Country‑specific examples
| Country | Current regime | EU reaction |
|---|---|---|
| Italy | Fixed‑amount “lump‑sum” tax (six‑figure annual payment) that caps liability regardless of income, allowing wealthy residents to pay an effective rate as low as ~1 % after the first €100‑300 k. | Criticised by France for attracting affluent migrants; could be targeted by the EU proposal. |
| Greece & Poland | Adopted similar lump‑sum schemes, offering predictable tax costs for high earners. | Also under scrutiny for creating tax‑friendly competition. |
| France | Opposes other EU members’ preferential regimes and has signalled willingness to tax French citizens abroad on a citizenship‑based basis, similar to the United States. | Leads push for stricter EU rules to prevent “tax flight.” |
| Netherlands | Proposes measures to tax individuals who leave the country for lower‑tax jurisdictions. | Part of the broader EU effort to limit exit‑based tax planning. |
Emerging trends
- Citizenship‑based taxation: France has hinted at adopting a model where French nationals would continue to owe taxes regardless of residence, mirroring U.S. practice.
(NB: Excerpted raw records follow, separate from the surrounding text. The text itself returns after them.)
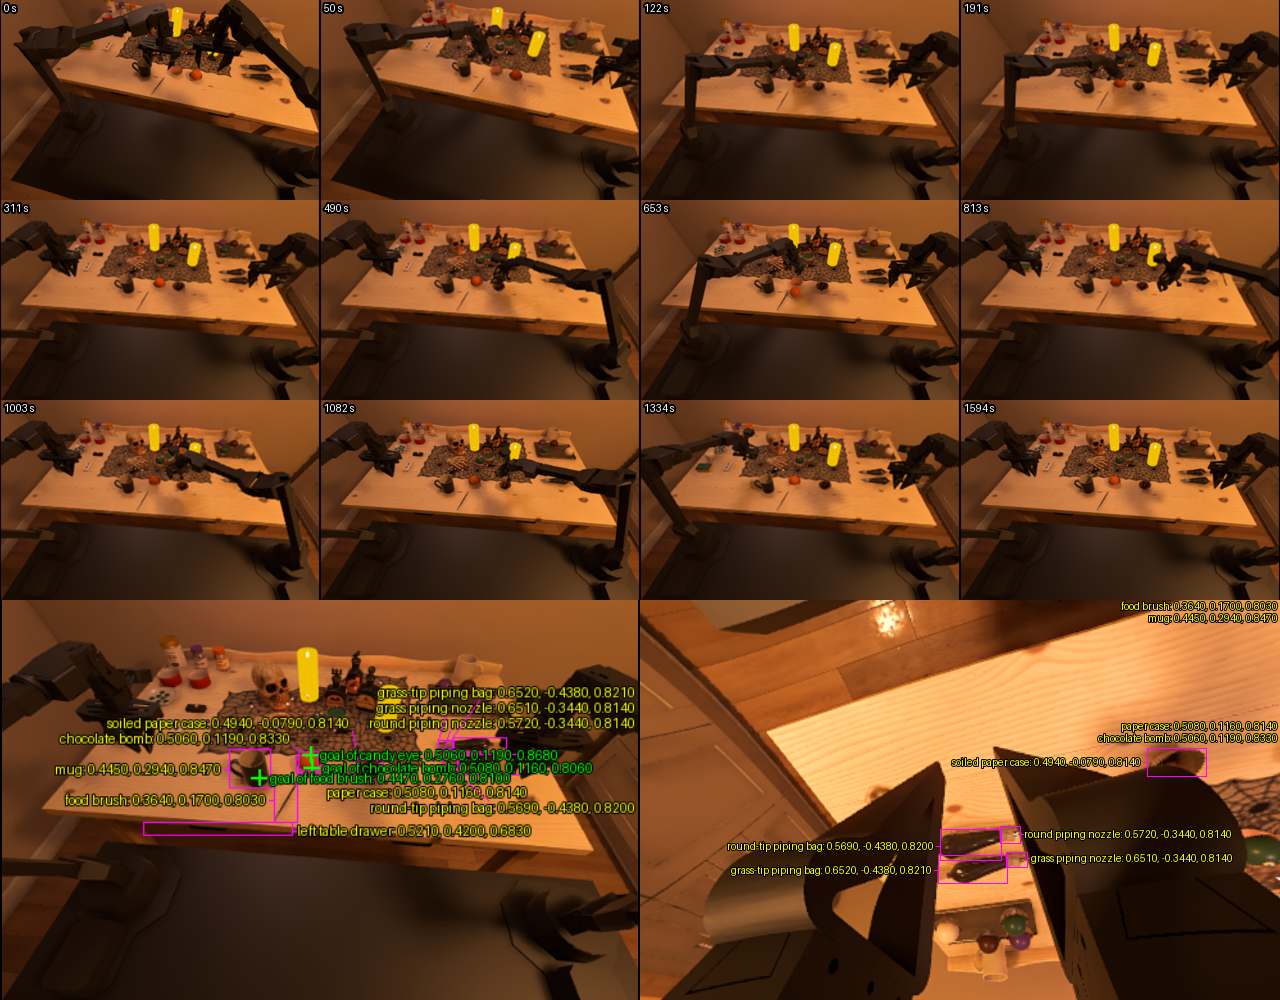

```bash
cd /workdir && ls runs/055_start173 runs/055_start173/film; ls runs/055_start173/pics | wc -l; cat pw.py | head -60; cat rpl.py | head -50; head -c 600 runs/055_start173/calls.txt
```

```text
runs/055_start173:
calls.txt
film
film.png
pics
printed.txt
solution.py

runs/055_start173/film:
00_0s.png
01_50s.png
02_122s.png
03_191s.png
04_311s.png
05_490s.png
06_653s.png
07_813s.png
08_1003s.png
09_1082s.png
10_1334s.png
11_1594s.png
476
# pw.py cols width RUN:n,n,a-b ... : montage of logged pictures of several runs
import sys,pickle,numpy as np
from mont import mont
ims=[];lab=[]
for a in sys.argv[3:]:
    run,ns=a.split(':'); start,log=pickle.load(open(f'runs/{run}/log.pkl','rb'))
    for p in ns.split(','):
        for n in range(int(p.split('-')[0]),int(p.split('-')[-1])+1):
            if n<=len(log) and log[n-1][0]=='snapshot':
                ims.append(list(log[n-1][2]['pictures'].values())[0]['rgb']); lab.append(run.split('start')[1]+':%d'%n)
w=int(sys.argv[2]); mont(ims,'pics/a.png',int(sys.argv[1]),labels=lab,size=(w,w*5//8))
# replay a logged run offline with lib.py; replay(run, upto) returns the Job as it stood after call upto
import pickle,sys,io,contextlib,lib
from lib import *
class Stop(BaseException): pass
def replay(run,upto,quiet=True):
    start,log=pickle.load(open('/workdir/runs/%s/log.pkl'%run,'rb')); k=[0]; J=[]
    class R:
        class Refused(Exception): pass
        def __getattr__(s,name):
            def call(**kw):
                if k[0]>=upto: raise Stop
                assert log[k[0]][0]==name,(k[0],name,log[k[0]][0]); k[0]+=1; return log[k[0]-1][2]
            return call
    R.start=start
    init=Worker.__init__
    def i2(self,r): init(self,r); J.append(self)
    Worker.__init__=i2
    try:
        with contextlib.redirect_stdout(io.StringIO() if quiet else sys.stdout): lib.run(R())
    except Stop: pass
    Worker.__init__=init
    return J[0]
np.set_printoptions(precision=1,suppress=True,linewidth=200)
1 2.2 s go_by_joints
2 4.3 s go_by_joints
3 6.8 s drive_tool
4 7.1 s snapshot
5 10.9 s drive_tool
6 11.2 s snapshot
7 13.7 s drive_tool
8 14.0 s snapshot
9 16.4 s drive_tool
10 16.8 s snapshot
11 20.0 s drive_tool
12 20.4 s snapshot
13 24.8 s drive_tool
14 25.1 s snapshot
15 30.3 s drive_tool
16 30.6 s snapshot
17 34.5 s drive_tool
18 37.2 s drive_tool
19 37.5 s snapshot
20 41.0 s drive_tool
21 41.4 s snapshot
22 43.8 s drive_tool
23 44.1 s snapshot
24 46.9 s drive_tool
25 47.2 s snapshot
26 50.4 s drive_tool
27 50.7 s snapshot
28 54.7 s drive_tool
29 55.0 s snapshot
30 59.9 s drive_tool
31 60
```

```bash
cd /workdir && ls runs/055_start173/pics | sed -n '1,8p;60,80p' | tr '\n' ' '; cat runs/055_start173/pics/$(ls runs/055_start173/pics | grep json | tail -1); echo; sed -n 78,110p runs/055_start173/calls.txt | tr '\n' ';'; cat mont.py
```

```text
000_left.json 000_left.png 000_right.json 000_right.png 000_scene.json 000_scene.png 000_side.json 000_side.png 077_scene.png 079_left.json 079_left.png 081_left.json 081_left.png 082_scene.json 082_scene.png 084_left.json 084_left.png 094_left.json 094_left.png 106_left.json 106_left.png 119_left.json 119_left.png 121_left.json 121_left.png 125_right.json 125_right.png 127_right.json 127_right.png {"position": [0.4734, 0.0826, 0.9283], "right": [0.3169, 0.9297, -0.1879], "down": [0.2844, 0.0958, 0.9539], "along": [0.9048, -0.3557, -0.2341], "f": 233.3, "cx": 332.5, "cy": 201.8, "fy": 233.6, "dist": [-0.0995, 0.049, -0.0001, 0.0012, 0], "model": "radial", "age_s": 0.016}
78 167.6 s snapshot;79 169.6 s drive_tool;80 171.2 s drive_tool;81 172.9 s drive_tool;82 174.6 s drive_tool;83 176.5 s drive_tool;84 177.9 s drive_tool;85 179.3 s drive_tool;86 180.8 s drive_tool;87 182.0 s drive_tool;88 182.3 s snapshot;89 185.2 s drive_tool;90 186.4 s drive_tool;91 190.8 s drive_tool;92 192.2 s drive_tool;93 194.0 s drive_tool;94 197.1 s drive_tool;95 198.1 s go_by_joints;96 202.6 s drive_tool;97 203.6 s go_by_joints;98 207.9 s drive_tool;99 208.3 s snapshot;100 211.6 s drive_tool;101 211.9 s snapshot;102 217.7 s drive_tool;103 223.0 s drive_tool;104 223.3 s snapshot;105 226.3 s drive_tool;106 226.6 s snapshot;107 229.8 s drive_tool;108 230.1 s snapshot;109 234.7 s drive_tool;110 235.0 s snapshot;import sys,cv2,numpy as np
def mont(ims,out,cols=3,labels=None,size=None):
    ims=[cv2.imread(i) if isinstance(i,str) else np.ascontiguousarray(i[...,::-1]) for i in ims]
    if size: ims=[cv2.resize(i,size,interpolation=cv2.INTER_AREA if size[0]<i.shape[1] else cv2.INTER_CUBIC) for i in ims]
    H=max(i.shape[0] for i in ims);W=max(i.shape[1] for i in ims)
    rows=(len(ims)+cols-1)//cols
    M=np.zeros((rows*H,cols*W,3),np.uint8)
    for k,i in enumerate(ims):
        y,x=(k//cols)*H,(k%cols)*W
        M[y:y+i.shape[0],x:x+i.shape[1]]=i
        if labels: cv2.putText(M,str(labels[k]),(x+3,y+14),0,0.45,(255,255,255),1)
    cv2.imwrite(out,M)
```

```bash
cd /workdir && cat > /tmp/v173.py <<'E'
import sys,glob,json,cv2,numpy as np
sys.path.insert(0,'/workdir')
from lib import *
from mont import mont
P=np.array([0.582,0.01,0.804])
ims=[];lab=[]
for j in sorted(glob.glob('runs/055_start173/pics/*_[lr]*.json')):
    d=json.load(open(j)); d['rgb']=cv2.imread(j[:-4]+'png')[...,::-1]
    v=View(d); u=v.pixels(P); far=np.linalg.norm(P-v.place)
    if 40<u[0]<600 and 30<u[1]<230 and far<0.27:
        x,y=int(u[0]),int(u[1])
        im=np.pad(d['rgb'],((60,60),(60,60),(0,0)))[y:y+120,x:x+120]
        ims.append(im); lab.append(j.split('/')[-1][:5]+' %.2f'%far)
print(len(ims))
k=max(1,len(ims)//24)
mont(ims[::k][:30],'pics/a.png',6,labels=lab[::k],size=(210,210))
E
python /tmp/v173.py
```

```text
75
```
Other countries may follow.
- Extended monitoring periods: Some Nordic states already retain tax authority oversight for several years after a taxpayer leaves, reflecting a cultural view that high taxes are a civic duty.
- Global minimum tax for corporations: While primarily aimed at large multinationals, the framework signals a willingness to expand minimum‑tax concepts to individuals.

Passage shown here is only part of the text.